Now at 25 years old, my son has worked hard to carve out a life for himself in music that draws from the hearing he has, instead of suffering from the hearing he has lost. He was not willing to sacrifice his love of music, where he is so gifted and skilled after many years of instruction and practice. Through an incredible music engineering program, spotlighting the lower-mid to upper-mid frequencies, Josh trained his ears within the sonic spectrum.

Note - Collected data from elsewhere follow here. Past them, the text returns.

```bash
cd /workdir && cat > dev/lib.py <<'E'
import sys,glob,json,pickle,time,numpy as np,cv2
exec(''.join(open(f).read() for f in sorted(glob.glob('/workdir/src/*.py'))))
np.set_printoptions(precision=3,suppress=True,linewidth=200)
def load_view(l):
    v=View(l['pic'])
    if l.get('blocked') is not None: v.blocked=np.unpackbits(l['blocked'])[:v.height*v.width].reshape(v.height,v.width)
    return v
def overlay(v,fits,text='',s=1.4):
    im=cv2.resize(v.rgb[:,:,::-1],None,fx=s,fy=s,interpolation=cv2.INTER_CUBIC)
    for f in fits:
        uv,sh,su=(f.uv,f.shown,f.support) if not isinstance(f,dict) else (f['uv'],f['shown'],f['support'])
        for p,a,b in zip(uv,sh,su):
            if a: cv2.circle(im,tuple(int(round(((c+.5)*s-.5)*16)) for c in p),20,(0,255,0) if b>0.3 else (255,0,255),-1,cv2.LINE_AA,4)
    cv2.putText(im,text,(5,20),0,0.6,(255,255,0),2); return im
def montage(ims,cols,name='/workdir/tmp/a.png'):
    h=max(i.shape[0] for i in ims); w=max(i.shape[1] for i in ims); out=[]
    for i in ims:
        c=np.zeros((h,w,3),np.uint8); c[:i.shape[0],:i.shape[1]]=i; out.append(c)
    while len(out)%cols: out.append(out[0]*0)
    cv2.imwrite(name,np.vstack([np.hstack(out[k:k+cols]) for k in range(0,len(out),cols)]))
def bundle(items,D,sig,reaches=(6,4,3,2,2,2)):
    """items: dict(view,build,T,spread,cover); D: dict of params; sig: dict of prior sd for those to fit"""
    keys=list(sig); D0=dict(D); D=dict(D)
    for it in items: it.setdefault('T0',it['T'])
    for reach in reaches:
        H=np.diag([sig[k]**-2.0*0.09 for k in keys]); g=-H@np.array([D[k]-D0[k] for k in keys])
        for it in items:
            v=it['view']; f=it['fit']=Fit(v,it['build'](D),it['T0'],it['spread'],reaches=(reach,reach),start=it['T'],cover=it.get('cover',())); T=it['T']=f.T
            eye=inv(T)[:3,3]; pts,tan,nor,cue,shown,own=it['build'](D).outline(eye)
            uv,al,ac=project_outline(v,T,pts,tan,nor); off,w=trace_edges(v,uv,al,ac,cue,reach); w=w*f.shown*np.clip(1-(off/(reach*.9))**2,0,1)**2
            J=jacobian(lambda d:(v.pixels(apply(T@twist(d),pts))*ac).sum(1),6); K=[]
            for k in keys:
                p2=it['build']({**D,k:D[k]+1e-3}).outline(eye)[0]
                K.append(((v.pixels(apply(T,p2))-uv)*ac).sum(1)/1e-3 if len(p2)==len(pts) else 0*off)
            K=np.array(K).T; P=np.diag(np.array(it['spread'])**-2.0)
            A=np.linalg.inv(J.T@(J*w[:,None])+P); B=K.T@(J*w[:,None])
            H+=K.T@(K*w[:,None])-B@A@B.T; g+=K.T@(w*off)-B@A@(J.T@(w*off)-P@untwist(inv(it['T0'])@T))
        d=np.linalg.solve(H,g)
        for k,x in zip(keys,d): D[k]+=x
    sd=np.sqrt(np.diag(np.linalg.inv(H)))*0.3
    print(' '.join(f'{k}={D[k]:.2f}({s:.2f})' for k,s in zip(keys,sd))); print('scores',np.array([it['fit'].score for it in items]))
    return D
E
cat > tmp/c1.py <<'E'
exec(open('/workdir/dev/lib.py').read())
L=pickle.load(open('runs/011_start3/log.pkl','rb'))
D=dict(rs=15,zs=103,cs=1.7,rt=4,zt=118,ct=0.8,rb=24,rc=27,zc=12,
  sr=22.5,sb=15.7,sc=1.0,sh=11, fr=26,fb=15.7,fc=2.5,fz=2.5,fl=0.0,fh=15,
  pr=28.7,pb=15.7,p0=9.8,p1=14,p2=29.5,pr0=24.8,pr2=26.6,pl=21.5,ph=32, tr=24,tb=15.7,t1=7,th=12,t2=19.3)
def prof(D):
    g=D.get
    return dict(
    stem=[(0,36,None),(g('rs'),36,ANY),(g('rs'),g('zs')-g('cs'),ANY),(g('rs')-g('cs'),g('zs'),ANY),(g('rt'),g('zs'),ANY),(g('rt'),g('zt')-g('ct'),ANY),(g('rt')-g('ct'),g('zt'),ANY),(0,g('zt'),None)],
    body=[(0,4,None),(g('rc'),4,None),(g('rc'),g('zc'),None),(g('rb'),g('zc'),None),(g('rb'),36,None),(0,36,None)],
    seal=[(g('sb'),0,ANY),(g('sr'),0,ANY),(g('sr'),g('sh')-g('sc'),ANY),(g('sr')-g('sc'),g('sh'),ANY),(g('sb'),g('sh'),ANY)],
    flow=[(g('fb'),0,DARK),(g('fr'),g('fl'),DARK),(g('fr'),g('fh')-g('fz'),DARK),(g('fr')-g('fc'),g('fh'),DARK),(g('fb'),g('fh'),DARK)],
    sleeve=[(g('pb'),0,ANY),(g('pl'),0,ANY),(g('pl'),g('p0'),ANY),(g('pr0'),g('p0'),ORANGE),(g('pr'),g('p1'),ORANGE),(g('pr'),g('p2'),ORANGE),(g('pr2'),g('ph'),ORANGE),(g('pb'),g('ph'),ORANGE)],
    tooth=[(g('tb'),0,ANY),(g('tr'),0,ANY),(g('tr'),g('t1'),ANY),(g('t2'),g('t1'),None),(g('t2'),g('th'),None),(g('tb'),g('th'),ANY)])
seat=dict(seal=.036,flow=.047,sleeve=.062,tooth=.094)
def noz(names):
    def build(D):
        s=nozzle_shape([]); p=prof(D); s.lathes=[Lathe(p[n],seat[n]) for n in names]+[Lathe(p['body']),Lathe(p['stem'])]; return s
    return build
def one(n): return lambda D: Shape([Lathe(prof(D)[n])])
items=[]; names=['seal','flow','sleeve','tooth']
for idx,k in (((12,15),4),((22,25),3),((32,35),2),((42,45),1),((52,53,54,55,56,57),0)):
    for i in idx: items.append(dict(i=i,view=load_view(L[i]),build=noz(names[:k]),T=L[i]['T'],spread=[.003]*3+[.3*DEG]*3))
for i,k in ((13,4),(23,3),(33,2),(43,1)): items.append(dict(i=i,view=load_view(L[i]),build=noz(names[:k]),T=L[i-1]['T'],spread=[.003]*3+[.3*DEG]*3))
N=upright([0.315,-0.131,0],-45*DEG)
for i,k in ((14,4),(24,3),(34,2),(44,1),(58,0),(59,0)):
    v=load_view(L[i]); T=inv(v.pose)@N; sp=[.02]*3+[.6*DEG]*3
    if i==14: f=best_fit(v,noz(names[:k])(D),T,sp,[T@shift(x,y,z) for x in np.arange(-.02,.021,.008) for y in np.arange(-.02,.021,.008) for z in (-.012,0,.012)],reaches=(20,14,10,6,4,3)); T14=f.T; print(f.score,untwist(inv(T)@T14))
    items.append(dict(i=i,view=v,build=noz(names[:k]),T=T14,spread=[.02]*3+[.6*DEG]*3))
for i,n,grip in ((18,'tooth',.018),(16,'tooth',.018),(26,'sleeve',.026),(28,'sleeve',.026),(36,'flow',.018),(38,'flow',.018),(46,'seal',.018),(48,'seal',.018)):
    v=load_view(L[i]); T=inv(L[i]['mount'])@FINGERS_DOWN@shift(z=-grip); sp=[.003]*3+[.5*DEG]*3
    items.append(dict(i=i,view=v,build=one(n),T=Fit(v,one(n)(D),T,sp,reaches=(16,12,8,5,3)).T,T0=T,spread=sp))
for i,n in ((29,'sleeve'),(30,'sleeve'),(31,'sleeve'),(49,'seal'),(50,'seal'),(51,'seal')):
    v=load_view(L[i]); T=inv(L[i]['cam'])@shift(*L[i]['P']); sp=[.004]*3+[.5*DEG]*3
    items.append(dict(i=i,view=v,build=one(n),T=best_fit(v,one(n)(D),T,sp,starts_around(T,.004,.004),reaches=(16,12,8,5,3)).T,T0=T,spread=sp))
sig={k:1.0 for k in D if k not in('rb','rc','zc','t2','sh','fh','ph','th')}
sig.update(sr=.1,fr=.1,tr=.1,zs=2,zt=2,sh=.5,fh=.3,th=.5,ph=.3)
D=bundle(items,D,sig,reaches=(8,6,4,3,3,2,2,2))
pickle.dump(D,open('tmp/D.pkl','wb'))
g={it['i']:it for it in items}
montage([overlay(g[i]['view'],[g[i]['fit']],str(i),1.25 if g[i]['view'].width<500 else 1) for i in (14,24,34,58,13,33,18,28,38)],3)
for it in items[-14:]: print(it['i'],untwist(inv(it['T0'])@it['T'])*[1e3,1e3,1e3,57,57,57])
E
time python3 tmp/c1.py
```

He developed the sophistication to work within frequencies not affected by chemo-induced hearing loss. As so many of our survivors do, he accentuated what he can do, to overcompensate and accommodate what he cannot do because of long-term side effects. This is not an easy process and is a continual one as more challenges present themselves over time. It is what a survivor must do when insisting on a life of quality in survivorship.

 

A Brighter Future For Children Now With Pedmark

The development of Pedmark presents a brighter future for children diagnosed with cancer. Removing the possibility of hearing loss removes a long-term side effect that brings with it so much challenge, cost, and anxiety, often in children dealing with other significant side effects as well. Not only does Pedmark preserve a higher quality of life by maintaining a child’s hearing, but it also helps our children feel more “normal” when returning to their families, school, or work after treatment. With Pedmark, we are one giant step closer to the cure we all dream for our children while in treatment. Children can return to a life more normal because our children can be healthier and happier for the remainder of their lives. After treatment, Pedmark helps our children thrive in survivorship.